Question for people who actually work for an insurance company?
I understand the basics of insurance. Deductible, then coinsurance/copays until you meet your out of pocket max. I have insurance through my employer.
My question is out of genuine curiosity on how claims process/order. I'm sure it'll all turn out fine when things process, but Im curious!
I've always been a healthy person so I've never even gotten close to my deductible ($1600) (out of pocket is $4k with 10% coins). This year has been not so great health wise haha. I've had several procedures and they have required me to prepay before being performed based on my remaining deductible.
First procedure I had to prepay $700 due to not being at my deductible. I prepaid. Got procedure done. Took about two months for the claim to process and pay. Turned out I only actually owed $500. (Got a refund from doc).
Had some labs and appts for other doctors, those didn't require prepay, but processed quickly, ~$200 each x3. So according to my insurance I'm at $1100, only $500 more til my deductible.
I had a second procedure done. I was required to pay $500 up front as that what was estimated to be left of my deductible. Got procedure done. Claim is processing with my insurance. I see total charges are $3k which in theory is irrelevant since I should hopefully only owe deductible and maybe some coinsurance?

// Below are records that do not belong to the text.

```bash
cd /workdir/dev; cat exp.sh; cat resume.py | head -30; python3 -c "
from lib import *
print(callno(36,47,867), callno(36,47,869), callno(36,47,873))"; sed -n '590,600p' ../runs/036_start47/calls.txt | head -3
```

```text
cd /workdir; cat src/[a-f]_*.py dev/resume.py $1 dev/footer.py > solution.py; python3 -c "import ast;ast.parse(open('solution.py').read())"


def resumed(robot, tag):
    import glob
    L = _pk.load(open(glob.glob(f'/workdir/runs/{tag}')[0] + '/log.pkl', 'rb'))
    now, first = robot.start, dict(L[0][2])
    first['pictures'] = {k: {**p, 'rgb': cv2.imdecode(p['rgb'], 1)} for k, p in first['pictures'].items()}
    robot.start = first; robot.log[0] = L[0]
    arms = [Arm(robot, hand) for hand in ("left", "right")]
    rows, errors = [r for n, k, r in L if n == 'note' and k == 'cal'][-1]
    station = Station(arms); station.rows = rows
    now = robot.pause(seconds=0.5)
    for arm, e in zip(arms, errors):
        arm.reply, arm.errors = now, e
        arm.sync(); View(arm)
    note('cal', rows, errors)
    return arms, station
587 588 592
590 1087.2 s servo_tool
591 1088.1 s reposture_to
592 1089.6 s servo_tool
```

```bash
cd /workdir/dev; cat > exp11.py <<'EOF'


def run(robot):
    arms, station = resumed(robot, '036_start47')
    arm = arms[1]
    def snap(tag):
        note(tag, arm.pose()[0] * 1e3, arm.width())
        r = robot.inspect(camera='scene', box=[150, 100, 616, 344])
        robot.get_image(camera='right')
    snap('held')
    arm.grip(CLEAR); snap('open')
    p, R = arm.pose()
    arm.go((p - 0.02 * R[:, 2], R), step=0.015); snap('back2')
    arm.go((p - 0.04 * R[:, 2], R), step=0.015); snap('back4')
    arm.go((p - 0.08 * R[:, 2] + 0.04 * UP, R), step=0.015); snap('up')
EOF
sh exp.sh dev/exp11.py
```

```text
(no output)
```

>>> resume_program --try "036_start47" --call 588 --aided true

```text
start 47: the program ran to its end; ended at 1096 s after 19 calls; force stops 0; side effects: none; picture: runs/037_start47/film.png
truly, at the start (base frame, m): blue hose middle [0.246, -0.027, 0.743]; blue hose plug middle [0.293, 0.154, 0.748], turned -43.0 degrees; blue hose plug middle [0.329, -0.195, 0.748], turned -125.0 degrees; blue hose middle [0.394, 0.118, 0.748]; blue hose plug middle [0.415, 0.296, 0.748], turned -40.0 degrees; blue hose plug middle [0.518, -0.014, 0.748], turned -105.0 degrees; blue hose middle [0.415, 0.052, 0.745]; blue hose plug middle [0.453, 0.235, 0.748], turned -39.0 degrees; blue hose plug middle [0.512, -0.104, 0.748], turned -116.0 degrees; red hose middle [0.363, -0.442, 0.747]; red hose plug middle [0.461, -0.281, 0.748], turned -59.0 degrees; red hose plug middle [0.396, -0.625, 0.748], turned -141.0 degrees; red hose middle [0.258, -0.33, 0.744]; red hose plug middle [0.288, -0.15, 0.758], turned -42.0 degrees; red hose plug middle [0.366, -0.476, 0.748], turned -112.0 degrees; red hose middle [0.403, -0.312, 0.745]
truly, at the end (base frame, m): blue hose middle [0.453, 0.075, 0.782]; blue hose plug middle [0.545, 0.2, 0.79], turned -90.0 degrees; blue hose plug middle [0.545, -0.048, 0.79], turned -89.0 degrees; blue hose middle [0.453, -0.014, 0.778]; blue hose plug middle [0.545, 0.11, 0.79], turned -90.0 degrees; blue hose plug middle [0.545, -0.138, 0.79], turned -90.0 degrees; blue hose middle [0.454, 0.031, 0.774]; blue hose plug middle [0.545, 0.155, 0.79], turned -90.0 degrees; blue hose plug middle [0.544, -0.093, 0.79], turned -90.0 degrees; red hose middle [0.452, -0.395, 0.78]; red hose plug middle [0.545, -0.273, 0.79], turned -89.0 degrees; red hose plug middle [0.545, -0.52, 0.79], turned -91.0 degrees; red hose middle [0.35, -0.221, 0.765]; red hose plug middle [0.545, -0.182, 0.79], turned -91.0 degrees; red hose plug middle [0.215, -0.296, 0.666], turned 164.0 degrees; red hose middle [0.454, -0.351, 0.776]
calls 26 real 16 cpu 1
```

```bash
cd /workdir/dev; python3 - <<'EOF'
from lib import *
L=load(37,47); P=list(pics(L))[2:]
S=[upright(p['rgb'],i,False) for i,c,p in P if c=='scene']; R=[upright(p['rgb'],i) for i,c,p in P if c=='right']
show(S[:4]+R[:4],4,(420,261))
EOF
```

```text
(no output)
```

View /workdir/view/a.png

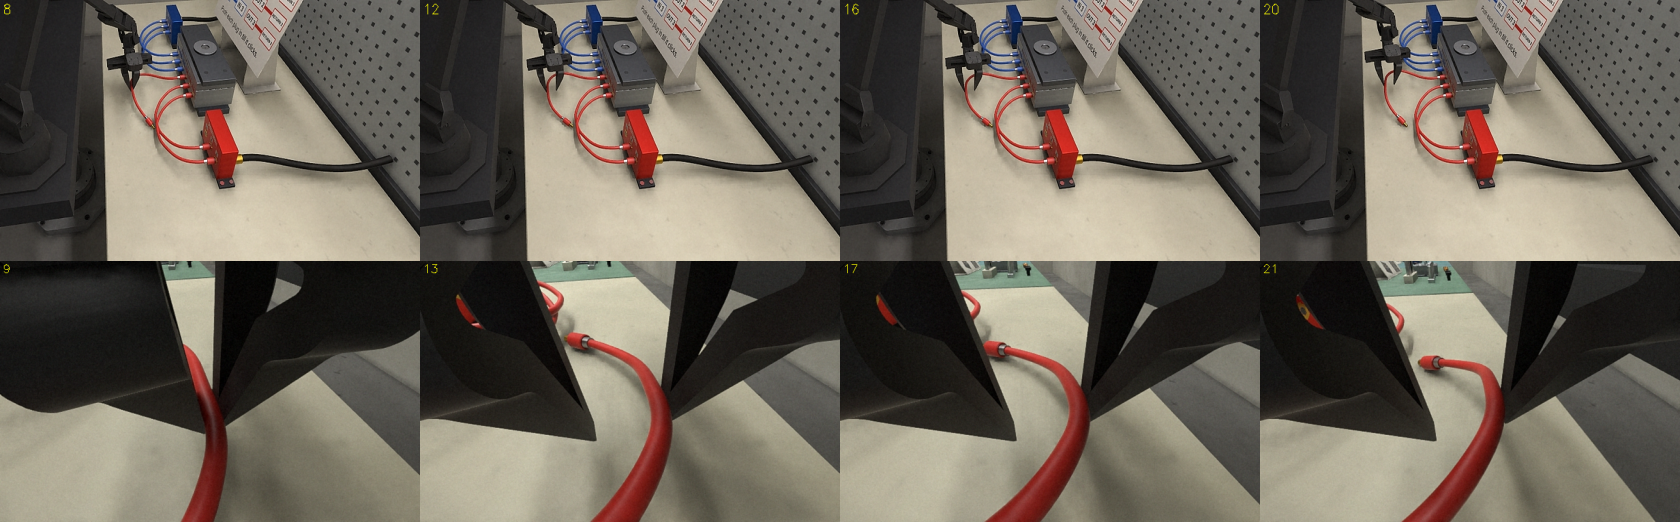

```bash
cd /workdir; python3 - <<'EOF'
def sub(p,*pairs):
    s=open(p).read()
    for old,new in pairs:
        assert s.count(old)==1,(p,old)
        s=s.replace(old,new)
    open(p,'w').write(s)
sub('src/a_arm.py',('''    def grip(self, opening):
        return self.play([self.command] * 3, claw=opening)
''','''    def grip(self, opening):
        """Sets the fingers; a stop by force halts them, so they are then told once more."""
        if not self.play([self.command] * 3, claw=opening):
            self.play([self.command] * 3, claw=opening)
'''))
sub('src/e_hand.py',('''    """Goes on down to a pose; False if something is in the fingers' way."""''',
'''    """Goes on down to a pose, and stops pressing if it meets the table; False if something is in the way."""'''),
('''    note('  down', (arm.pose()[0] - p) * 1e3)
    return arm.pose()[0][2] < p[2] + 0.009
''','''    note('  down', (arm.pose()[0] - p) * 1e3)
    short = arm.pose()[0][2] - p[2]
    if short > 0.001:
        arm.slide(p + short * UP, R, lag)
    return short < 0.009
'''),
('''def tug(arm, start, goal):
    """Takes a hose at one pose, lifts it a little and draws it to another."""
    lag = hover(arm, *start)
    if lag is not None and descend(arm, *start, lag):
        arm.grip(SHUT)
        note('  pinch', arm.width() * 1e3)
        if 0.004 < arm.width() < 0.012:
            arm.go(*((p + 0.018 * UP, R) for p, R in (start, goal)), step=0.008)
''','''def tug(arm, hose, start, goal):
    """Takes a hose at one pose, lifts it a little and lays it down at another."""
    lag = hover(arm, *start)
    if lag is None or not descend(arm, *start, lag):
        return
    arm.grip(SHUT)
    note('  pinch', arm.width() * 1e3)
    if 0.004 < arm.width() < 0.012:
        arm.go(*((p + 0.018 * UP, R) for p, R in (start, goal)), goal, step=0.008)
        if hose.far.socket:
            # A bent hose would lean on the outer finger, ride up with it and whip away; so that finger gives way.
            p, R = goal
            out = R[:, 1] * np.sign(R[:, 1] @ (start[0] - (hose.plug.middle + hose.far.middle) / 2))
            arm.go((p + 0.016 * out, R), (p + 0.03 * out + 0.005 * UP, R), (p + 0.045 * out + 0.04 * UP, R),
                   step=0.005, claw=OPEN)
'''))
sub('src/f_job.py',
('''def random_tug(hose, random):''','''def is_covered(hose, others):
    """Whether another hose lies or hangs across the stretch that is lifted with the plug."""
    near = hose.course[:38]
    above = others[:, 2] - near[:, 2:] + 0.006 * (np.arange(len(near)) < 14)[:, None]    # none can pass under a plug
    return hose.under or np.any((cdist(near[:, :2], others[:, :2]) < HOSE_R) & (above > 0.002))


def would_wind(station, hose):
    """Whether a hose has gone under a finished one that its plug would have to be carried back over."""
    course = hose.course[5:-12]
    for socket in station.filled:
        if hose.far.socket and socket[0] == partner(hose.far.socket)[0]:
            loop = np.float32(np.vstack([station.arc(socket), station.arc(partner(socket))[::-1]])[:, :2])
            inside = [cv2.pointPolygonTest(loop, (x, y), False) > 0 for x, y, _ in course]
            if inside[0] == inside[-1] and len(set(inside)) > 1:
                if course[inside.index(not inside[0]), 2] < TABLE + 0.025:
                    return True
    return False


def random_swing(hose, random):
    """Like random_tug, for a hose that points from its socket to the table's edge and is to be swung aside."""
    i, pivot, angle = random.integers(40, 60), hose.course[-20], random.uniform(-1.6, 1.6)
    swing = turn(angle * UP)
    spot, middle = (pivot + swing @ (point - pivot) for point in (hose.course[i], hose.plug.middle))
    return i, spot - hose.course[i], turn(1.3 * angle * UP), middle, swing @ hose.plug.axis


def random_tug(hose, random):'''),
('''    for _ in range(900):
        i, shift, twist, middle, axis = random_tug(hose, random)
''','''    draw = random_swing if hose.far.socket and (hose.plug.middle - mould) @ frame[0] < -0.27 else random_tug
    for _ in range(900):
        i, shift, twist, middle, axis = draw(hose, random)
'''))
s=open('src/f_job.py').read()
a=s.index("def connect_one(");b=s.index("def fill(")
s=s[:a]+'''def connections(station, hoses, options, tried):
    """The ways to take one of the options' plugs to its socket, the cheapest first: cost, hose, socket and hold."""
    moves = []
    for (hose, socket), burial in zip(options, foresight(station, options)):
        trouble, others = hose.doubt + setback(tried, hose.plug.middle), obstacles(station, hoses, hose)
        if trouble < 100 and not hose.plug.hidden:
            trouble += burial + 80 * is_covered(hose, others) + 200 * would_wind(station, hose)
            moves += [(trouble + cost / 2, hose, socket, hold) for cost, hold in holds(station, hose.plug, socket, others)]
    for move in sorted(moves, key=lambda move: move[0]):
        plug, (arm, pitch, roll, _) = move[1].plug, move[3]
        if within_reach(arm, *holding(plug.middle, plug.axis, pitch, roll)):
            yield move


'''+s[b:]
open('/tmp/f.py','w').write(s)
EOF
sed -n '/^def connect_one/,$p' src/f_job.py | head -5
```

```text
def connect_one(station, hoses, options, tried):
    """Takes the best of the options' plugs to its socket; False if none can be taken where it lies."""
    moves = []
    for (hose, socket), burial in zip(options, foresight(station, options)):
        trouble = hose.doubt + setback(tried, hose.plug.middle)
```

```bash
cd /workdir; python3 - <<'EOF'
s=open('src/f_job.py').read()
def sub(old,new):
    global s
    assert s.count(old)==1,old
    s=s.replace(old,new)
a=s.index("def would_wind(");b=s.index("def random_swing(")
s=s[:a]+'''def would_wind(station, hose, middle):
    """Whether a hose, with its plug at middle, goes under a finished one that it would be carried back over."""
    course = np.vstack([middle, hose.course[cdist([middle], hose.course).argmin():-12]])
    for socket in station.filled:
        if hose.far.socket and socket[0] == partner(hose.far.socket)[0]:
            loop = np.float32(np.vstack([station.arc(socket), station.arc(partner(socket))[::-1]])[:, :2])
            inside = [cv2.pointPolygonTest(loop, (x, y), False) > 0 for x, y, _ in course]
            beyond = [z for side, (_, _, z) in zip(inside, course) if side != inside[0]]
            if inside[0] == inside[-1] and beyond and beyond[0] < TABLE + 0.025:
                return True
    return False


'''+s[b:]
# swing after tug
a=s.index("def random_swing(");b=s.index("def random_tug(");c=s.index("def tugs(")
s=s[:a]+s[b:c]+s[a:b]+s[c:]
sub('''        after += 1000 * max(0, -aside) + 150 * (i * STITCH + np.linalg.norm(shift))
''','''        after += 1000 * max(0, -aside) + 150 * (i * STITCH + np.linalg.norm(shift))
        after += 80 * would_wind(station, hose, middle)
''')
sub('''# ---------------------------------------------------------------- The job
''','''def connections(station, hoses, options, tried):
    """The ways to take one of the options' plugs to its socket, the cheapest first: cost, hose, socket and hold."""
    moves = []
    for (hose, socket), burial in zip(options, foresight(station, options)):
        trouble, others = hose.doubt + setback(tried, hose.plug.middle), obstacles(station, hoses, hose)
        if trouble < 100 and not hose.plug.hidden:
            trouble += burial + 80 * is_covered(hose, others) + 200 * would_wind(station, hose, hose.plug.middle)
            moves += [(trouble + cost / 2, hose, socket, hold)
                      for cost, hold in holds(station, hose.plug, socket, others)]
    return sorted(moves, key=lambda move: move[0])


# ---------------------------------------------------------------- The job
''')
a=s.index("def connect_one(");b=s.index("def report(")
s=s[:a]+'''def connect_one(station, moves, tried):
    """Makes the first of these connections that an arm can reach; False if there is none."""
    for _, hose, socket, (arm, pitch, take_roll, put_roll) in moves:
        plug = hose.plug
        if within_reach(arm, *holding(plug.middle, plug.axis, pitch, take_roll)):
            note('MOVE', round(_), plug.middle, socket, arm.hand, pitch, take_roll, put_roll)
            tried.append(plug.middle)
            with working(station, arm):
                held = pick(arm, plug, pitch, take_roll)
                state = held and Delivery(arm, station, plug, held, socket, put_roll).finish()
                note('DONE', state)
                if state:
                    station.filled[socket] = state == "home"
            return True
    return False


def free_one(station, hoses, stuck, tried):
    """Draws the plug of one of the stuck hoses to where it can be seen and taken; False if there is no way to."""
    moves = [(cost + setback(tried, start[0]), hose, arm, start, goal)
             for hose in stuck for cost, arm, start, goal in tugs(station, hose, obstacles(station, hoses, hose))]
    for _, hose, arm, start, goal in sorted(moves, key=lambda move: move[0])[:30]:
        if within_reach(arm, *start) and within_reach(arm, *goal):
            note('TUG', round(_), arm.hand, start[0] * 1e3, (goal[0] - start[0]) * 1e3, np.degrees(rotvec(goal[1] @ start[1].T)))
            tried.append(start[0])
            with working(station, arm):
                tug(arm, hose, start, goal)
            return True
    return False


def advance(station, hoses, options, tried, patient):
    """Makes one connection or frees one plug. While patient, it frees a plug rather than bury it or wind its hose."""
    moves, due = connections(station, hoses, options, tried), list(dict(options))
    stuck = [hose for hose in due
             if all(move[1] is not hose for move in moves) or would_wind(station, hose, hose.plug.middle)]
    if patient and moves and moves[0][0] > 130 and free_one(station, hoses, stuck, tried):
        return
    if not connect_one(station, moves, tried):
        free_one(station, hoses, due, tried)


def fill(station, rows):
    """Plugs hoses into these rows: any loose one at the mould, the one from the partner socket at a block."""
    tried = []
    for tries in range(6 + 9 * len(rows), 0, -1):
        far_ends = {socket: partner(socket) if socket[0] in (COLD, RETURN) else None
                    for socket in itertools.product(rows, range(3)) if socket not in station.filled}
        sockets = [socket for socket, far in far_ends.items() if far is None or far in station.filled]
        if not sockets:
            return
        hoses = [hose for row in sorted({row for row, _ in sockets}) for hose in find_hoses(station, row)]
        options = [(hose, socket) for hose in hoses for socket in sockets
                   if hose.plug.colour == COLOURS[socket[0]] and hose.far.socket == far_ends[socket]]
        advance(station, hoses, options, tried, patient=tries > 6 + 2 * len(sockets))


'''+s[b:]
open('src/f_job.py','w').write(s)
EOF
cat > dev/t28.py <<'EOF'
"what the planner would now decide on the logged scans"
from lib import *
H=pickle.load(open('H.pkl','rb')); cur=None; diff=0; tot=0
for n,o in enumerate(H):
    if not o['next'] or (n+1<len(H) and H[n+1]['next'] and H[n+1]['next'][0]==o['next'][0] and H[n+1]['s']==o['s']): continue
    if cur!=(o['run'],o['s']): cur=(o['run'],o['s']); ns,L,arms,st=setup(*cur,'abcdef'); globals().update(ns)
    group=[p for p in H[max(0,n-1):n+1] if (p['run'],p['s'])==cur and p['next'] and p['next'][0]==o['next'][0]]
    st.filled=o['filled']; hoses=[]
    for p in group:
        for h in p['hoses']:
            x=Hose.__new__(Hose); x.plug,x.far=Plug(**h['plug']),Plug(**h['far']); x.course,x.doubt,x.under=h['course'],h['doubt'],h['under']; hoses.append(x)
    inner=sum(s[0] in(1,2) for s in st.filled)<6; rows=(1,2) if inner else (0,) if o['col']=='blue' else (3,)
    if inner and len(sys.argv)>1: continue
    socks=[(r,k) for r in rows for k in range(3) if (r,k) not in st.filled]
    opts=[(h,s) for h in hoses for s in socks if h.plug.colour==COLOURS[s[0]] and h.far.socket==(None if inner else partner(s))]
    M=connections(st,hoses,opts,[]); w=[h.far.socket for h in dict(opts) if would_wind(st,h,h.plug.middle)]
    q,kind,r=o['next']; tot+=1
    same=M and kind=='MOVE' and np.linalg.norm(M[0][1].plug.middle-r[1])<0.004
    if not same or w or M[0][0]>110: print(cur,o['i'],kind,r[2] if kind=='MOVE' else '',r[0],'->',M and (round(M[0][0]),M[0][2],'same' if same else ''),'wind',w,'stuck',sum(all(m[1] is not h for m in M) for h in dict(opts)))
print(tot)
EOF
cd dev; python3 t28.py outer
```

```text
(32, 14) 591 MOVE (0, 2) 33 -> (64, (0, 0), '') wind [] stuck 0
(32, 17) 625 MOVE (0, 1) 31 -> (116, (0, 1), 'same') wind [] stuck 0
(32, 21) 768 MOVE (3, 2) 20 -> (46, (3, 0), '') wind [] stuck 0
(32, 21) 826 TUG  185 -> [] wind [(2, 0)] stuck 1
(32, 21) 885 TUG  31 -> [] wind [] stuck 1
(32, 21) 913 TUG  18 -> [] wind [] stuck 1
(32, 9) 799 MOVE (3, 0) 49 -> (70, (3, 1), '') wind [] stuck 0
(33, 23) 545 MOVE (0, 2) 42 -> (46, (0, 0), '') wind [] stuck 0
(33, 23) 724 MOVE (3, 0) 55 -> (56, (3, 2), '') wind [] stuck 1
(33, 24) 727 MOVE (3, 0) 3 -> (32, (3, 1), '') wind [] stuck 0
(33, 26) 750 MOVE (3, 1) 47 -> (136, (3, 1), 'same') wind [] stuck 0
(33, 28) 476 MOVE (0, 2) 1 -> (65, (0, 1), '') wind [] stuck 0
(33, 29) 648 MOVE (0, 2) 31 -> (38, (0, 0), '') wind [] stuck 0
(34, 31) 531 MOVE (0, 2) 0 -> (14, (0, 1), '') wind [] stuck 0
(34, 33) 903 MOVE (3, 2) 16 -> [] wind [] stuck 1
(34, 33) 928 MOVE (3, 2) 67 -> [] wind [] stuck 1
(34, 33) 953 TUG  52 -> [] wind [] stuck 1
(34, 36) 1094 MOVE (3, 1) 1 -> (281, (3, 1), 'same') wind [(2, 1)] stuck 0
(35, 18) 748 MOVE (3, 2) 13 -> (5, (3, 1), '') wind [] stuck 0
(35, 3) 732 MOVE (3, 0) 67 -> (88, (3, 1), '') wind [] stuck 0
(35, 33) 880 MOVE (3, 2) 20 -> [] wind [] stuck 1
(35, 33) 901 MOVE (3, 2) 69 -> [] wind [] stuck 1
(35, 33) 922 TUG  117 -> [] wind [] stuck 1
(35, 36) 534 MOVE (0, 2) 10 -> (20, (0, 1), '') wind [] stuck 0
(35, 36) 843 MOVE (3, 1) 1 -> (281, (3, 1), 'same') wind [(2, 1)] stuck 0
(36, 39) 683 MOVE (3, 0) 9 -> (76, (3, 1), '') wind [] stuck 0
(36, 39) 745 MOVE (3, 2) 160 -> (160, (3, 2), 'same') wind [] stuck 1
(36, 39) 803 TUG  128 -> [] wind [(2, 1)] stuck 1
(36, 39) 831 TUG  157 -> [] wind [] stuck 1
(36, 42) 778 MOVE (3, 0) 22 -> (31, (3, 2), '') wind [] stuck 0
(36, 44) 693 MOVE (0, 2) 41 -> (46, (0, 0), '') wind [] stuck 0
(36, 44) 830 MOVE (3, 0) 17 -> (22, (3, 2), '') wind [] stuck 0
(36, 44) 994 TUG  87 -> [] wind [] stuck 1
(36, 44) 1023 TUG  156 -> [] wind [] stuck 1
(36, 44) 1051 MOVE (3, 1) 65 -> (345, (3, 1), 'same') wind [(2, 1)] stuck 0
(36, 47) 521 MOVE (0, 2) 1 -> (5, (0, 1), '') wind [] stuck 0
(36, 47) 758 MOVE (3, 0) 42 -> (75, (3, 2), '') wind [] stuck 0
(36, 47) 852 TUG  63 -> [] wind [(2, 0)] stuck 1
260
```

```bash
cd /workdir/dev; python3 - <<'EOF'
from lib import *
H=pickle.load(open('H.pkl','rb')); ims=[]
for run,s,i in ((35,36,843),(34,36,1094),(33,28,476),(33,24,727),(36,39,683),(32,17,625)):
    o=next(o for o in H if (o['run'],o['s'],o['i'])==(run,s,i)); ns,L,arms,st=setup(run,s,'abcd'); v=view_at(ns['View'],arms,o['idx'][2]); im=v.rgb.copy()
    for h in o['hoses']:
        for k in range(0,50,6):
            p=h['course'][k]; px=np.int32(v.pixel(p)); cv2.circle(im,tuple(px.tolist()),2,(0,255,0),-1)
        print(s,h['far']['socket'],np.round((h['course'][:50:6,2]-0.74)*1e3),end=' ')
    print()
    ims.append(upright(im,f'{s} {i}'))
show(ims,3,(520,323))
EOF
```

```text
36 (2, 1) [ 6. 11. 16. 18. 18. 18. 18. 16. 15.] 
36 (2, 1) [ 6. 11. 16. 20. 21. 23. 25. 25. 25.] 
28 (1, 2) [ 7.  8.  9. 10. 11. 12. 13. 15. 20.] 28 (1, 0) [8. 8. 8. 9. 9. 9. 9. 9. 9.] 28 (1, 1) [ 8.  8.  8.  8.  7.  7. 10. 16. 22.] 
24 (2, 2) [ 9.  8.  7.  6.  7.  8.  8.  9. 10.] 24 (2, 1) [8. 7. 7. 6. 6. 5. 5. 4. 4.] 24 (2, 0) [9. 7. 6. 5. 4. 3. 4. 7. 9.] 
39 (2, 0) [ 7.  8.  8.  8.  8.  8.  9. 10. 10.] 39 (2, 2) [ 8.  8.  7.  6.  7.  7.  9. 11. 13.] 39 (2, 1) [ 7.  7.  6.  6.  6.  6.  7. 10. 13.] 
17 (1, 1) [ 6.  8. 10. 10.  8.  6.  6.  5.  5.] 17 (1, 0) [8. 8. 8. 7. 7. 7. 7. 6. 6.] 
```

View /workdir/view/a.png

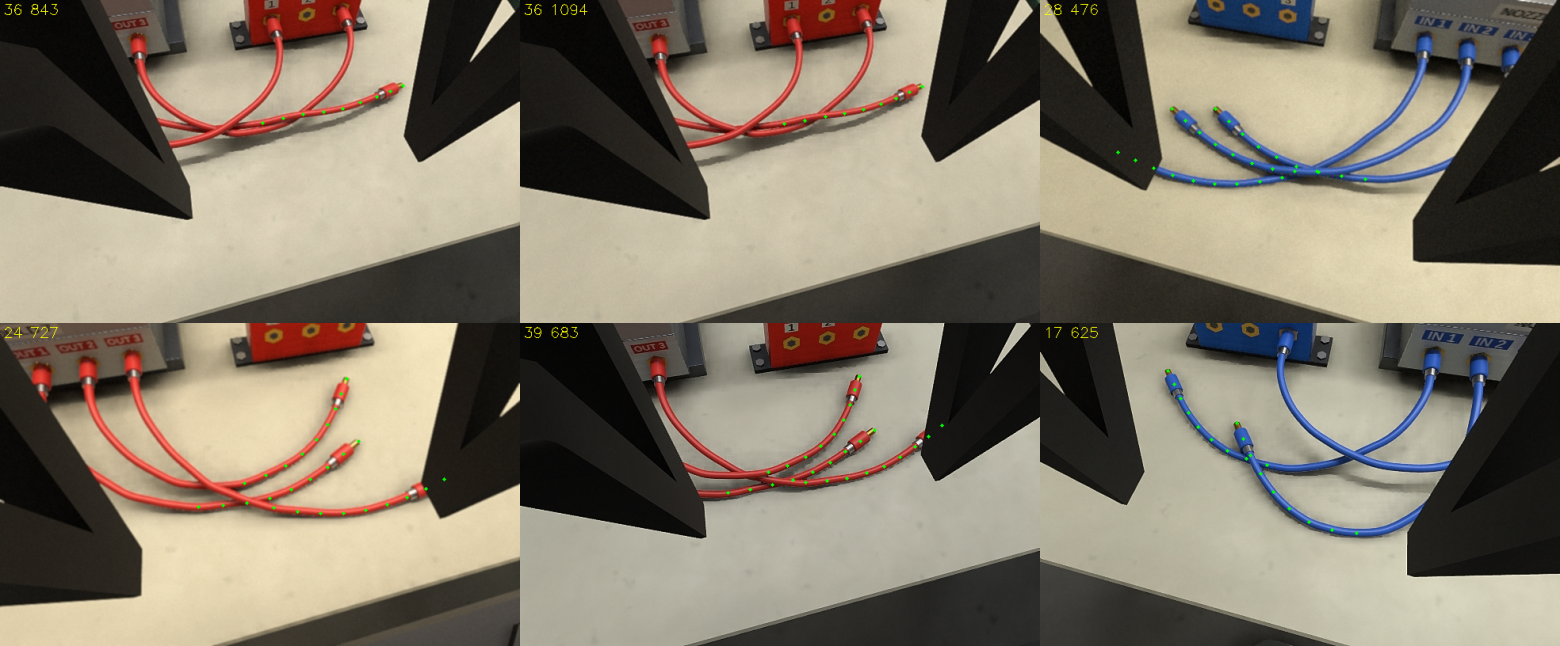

I had an appt last week that required a prepay of $223. Since that last claim is still pending with insurance, I'm certain that's why they still required me to prepay. That claim is already in process by insurance and was only $300.
So question number 1, will insurance wait to process claim #2 until claim #1 is done?
And my next question is, I have another procedure next month, will I just keep having to pay my "remaining deductible" until insurance finishes processing claim #1?
I've got a spreadsheet going to keep track of all the payments I've made vs where I'm at with my deductible, so I'll know when to ask for refunds from the hospital(s). Just curious how many times I may have to pay this last remaining $500 on my ghost deductible π .
Bonus question, if a procedure gets denied as non-covered, does it still count towards my out of pocket costs or nah?